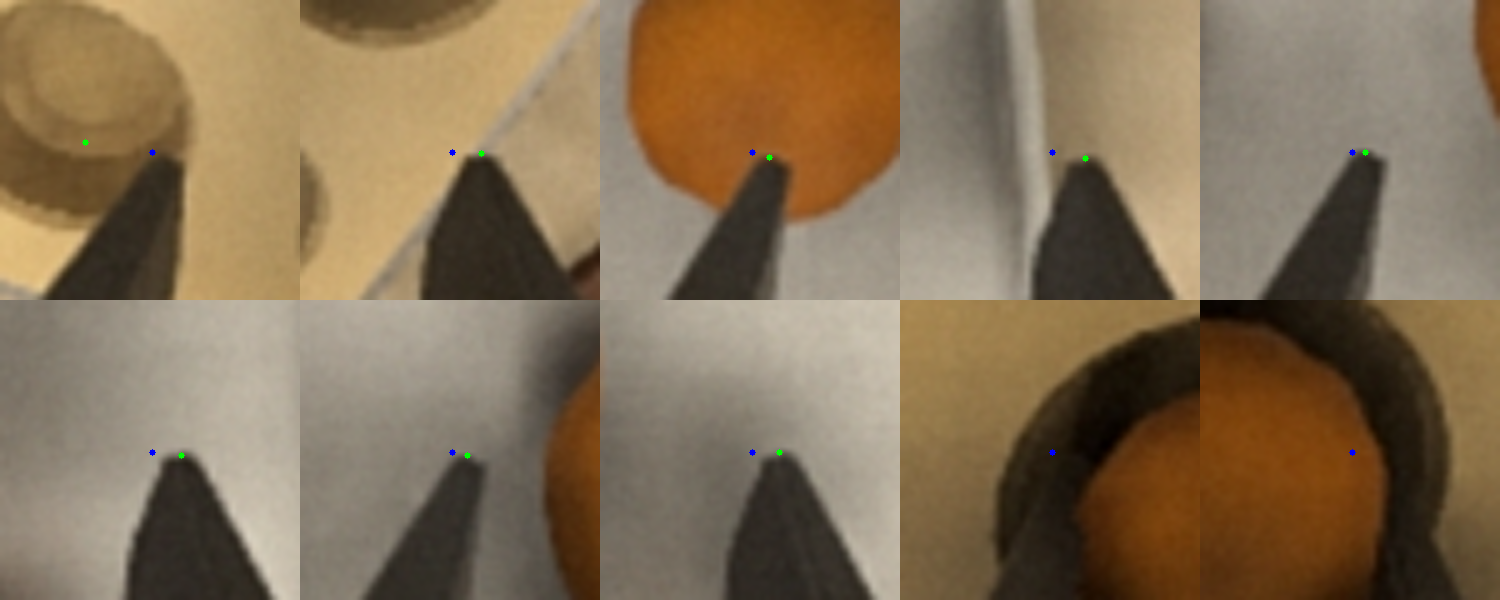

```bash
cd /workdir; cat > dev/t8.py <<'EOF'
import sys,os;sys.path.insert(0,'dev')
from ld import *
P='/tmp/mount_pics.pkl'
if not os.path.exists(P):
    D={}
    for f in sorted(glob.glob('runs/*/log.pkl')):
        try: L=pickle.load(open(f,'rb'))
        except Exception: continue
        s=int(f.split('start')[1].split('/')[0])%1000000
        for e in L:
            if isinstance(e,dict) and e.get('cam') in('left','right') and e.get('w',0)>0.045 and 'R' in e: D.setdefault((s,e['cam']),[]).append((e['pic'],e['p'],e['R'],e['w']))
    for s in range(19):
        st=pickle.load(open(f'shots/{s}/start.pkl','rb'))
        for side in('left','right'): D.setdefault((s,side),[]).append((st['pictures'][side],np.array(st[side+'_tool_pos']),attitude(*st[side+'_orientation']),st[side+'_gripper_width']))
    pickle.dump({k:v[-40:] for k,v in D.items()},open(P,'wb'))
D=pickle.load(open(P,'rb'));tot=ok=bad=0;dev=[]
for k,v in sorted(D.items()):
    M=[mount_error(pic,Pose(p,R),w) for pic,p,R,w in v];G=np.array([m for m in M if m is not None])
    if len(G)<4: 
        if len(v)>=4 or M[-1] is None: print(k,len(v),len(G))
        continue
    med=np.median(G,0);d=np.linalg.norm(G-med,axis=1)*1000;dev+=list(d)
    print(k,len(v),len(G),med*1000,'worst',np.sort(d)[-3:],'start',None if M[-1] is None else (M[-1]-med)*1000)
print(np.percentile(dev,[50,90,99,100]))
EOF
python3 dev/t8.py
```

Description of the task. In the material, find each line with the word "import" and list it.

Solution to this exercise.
import sys,os;sys.path.insert(0,'dev')
from ld import *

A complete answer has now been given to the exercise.